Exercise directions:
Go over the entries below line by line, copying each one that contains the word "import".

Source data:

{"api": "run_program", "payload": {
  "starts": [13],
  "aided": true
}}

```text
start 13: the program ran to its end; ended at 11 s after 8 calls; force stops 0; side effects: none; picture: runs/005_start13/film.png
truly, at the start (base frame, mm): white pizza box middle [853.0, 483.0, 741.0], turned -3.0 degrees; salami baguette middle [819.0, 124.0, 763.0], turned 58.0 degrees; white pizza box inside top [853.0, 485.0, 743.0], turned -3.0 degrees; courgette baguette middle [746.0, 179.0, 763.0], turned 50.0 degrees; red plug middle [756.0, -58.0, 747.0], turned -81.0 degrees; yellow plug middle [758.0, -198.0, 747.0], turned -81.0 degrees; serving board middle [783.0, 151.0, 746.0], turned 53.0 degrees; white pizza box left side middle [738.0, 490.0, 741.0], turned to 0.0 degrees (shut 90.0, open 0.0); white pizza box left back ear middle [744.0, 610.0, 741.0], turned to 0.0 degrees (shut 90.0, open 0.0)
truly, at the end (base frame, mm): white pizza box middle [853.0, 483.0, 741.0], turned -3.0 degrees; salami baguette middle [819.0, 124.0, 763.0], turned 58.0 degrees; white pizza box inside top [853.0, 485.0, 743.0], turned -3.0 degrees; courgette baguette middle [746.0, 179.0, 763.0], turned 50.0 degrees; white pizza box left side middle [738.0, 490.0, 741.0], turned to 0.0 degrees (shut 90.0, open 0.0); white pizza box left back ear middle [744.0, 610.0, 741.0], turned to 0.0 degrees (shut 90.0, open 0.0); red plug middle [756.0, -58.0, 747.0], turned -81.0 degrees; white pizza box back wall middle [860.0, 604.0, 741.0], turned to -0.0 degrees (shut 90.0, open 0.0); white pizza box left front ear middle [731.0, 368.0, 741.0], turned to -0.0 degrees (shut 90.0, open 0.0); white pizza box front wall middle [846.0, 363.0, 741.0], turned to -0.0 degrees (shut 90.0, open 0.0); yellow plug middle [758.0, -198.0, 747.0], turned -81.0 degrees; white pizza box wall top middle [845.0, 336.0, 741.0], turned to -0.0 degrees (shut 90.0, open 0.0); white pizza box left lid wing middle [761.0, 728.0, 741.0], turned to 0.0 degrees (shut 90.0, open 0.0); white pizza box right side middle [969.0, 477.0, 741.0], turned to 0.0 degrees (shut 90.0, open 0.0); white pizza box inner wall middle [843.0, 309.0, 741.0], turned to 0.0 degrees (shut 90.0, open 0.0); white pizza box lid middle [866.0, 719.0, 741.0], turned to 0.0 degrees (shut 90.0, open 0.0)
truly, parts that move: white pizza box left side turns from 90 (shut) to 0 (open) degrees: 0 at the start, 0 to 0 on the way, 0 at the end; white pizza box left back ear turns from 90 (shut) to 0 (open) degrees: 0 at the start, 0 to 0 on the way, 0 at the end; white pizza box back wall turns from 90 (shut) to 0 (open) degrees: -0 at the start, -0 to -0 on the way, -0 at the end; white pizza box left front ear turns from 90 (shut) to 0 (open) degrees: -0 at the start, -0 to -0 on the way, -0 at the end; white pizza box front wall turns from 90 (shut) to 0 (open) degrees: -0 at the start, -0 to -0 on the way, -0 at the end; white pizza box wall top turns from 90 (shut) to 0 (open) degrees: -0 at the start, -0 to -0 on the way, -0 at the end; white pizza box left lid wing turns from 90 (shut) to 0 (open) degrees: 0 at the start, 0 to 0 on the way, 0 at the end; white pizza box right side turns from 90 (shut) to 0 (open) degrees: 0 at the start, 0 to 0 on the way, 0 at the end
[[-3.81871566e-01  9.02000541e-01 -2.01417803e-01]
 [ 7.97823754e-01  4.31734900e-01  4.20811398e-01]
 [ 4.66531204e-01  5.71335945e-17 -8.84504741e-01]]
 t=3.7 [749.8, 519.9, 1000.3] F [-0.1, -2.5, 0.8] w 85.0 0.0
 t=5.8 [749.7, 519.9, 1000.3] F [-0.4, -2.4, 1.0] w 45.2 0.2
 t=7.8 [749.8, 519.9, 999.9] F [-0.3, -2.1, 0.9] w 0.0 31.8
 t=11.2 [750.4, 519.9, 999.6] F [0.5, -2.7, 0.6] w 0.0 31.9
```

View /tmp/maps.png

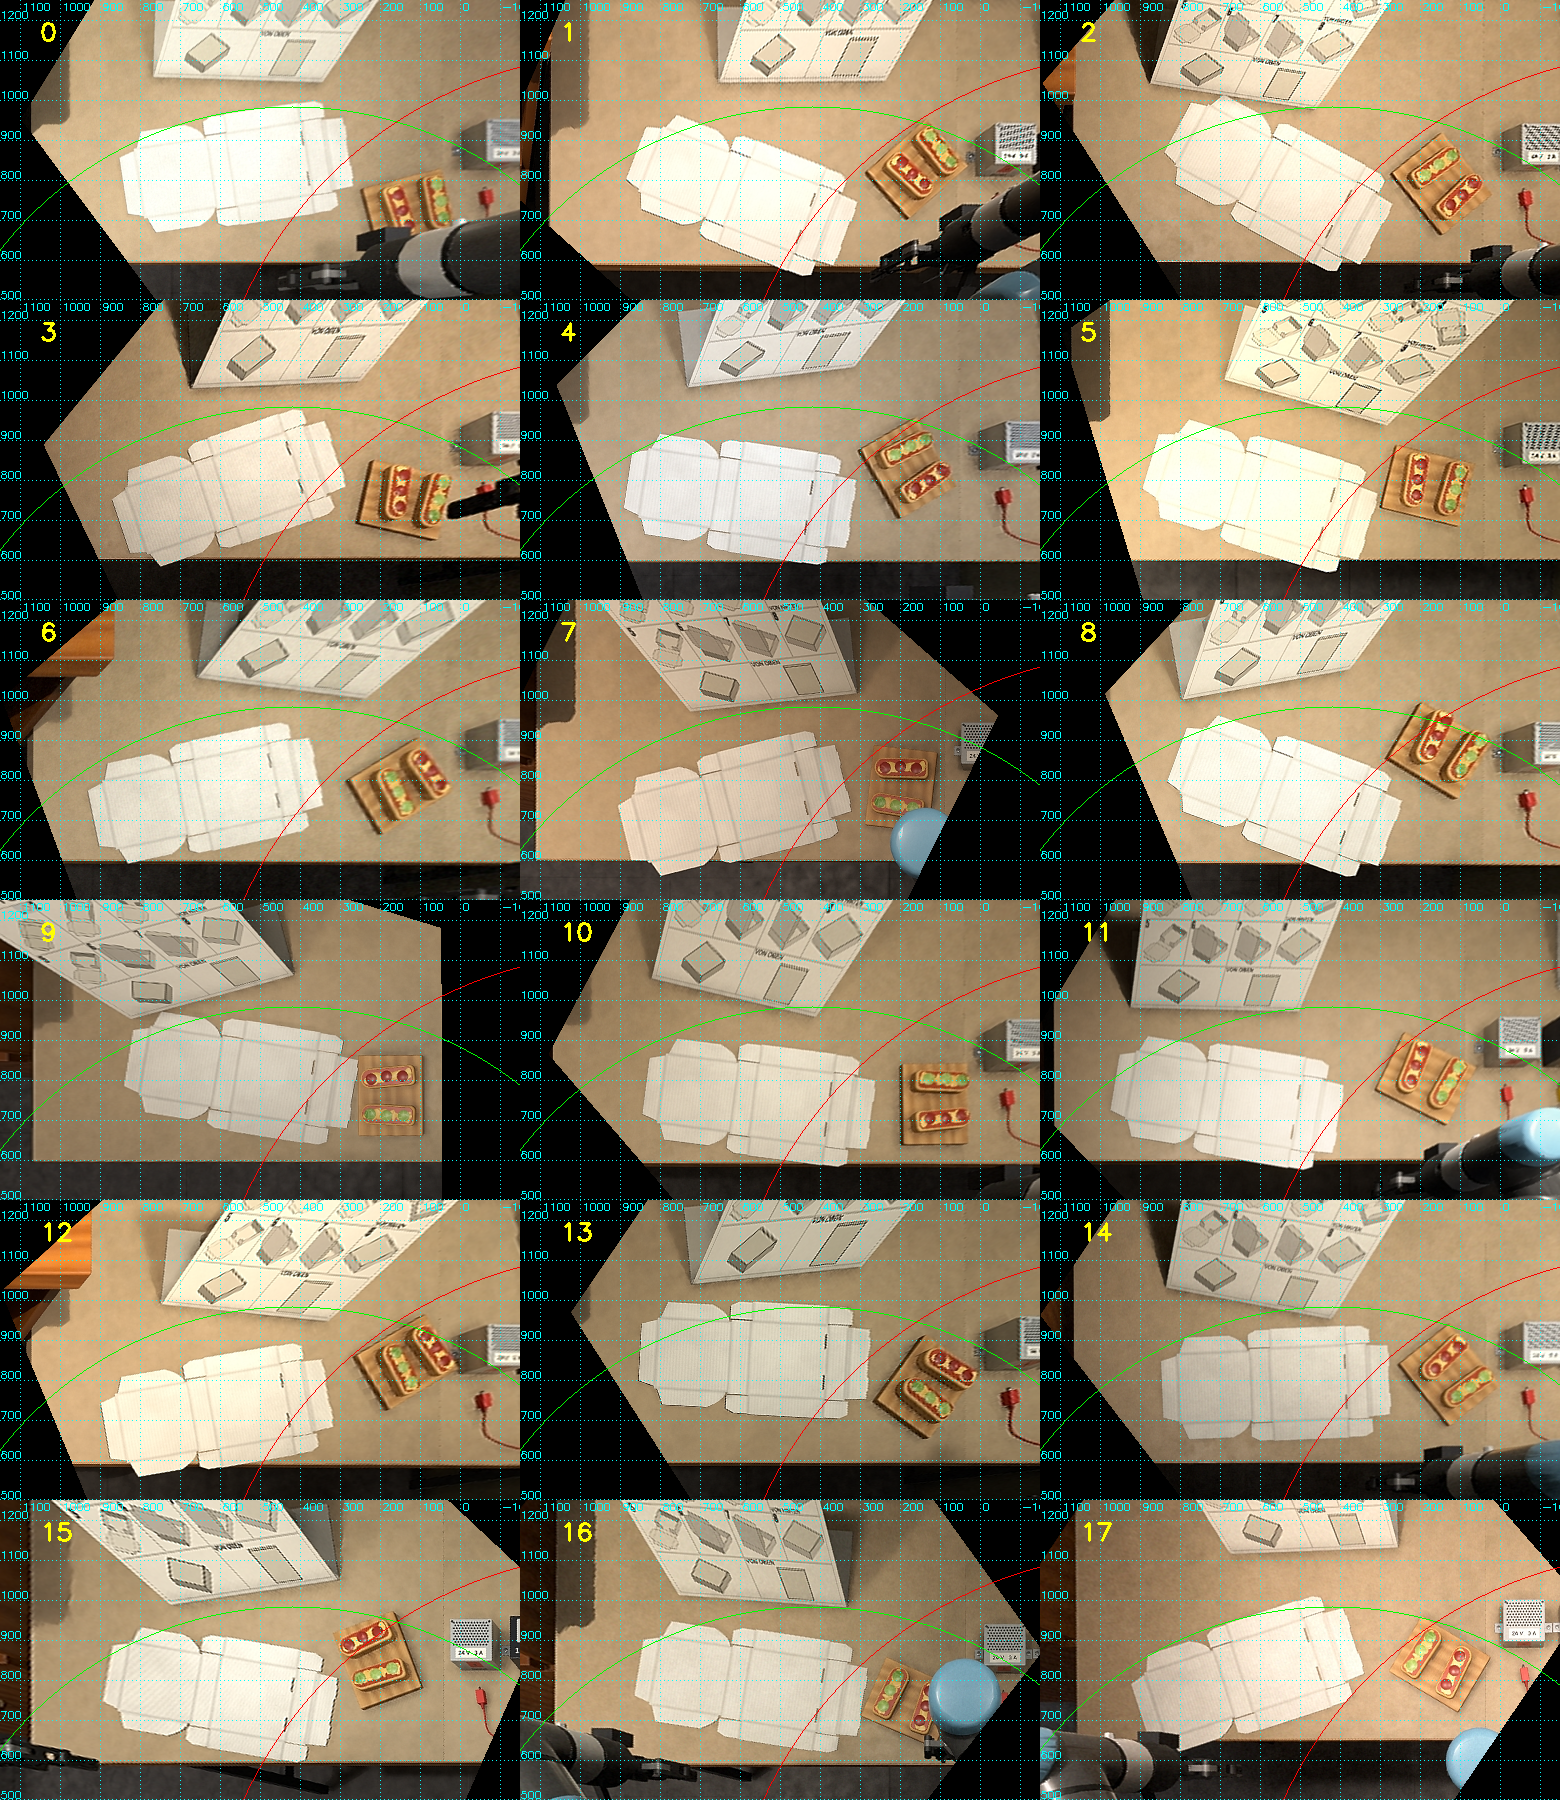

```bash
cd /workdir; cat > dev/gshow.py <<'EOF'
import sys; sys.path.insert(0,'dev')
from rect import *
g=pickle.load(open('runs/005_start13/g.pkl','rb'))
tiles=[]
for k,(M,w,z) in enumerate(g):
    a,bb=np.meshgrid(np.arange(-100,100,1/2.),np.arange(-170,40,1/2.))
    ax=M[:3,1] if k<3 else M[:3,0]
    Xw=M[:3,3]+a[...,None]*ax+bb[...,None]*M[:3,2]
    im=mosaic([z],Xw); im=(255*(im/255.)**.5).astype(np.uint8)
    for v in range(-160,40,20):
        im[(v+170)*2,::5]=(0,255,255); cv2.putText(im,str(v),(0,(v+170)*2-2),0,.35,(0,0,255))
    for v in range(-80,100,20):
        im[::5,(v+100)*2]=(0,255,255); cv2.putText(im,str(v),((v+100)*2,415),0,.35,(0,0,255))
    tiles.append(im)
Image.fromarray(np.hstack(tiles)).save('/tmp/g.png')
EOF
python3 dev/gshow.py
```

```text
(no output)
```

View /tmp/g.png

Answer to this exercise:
import sys; sys.path.insert(0,'dev')
from rect import *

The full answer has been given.